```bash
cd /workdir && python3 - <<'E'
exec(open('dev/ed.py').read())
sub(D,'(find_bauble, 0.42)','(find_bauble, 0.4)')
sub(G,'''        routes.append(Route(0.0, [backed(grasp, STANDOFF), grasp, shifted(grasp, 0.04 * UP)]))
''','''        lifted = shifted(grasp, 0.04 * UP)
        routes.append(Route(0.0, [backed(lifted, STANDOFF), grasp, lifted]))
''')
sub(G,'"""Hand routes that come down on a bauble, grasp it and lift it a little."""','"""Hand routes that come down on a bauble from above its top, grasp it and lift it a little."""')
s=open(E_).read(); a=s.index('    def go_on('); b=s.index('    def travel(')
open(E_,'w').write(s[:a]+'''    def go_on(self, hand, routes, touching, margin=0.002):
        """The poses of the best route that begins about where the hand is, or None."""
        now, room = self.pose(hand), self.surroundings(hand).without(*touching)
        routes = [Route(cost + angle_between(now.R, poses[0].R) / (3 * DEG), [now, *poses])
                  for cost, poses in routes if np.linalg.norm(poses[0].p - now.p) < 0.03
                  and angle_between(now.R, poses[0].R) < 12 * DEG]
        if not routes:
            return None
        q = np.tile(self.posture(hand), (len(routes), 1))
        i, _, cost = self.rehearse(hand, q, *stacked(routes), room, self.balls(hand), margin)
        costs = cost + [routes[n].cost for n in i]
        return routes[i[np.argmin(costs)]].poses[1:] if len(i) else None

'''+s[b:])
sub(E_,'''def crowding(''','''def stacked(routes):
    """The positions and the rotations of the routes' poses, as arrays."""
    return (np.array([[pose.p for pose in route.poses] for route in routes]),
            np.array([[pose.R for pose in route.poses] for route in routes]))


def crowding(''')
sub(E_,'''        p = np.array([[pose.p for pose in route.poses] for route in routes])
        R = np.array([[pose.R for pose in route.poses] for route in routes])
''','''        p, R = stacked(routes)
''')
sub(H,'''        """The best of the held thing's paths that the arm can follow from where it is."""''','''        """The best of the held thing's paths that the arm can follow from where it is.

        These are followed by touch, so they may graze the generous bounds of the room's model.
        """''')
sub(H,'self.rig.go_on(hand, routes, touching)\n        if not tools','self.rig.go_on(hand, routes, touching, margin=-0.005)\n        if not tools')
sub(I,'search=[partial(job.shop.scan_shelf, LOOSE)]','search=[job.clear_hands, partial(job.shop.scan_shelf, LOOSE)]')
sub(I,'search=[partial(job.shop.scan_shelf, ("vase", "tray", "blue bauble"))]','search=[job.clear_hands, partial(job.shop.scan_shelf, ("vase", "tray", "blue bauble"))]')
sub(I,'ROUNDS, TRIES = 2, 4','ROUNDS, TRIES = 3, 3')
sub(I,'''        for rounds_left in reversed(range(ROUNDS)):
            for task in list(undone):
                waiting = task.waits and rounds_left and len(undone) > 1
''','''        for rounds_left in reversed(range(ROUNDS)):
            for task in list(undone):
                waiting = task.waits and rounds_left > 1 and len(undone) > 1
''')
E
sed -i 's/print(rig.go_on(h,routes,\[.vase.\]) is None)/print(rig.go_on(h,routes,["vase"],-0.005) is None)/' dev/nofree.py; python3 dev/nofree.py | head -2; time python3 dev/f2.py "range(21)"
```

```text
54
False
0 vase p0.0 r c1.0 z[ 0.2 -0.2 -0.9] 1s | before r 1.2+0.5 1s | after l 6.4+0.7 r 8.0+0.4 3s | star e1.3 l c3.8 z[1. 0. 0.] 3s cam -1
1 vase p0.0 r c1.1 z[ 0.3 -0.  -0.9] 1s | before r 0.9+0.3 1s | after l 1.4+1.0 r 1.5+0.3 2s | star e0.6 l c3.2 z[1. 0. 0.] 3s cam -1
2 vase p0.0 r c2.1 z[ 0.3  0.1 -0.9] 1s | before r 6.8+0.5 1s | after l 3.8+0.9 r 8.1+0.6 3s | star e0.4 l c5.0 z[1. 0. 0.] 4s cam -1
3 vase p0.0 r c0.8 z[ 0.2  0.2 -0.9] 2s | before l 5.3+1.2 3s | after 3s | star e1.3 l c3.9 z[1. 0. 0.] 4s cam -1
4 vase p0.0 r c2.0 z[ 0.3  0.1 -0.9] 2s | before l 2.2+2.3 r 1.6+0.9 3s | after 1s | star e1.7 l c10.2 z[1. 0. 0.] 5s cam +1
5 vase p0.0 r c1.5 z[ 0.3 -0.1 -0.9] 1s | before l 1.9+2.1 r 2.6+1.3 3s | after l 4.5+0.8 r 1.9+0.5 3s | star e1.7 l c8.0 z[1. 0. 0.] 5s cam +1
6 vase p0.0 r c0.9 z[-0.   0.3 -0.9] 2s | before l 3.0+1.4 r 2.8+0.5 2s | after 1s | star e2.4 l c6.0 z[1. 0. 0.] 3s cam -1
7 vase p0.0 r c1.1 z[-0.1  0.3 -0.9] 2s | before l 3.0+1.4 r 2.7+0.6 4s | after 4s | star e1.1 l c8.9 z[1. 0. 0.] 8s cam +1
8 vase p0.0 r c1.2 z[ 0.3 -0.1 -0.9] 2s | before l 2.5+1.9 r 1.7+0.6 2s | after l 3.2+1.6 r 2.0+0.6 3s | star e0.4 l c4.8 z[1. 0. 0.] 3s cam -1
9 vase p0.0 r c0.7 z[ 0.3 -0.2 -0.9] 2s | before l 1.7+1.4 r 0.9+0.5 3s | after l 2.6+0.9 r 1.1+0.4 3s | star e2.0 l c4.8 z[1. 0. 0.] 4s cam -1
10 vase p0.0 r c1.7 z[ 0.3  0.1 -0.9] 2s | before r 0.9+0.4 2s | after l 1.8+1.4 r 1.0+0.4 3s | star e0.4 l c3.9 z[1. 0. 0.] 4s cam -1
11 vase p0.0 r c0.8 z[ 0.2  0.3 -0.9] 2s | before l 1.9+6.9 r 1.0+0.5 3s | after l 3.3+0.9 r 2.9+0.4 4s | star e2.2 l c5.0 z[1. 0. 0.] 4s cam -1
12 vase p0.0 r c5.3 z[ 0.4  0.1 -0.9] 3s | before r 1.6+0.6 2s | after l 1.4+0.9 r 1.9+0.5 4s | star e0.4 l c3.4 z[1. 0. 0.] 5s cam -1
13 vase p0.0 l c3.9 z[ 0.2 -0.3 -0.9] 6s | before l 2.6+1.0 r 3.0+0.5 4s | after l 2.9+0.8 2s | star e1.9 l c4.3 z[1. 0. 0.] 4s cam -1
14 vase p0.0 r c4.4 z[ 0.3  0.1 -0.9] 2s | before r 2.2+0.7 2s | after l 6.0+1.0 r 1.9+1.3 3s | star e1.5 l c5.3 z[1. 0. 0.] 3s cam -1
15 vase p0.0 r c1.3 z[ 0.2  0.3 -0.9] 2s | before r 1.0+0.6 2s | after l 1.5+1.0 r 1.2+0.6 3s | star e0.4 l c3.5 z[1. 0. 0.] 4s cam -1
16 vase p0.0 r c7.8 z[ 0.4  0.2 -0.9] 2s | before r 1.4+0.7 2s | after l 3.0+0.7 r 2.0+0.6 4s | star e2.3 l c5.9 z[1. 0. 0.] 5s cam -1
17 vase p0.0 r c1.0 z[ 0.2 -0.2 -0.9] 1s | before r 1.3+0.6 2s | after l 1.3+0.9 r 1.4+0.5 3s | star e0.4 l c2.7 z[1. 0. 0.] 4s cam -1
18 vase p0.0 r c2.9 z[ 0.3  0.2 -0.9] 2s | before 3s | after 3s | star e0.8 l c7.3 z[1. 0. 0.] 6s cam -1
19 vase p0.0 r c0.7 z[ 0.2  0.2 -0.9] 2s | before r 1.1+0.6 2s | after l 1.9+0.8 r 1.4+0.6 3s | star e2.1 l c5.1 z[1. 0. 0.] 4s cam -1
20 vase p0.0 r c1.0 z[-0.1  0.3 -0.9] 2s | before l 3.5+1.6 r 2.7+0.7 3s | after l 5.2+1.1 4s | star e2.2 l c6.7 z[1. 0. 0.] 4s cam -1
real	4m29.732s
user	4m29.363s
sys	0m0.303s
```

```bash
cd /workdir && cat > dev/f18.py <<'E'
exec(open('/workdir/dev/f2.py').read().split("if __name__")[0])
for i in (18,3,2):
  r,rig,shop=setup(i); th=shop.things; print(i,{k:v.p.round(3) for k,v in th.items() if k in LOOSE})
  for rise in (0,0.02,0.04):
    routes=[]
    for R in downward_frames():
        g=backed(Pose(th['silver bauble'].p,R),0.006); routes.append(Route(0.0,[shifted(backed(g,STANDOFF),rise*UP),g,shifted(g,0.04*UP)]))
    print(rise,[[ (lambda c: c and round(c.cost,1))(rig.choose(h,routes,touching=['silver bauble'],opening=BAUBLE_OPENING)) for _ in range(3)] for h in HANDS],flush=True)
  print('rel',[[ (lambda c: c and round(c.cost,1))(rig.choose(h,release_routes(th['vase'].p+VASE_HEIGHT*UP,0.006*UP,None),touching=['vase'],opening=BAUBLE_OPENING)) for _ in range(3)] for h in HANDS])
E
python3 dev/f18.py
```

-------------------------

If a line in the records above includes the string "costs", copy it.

        costs = cost + [routes[n].cost for n in i]
        return routes[i[np.argmin(costs)]].poses[1:] if len(i) else None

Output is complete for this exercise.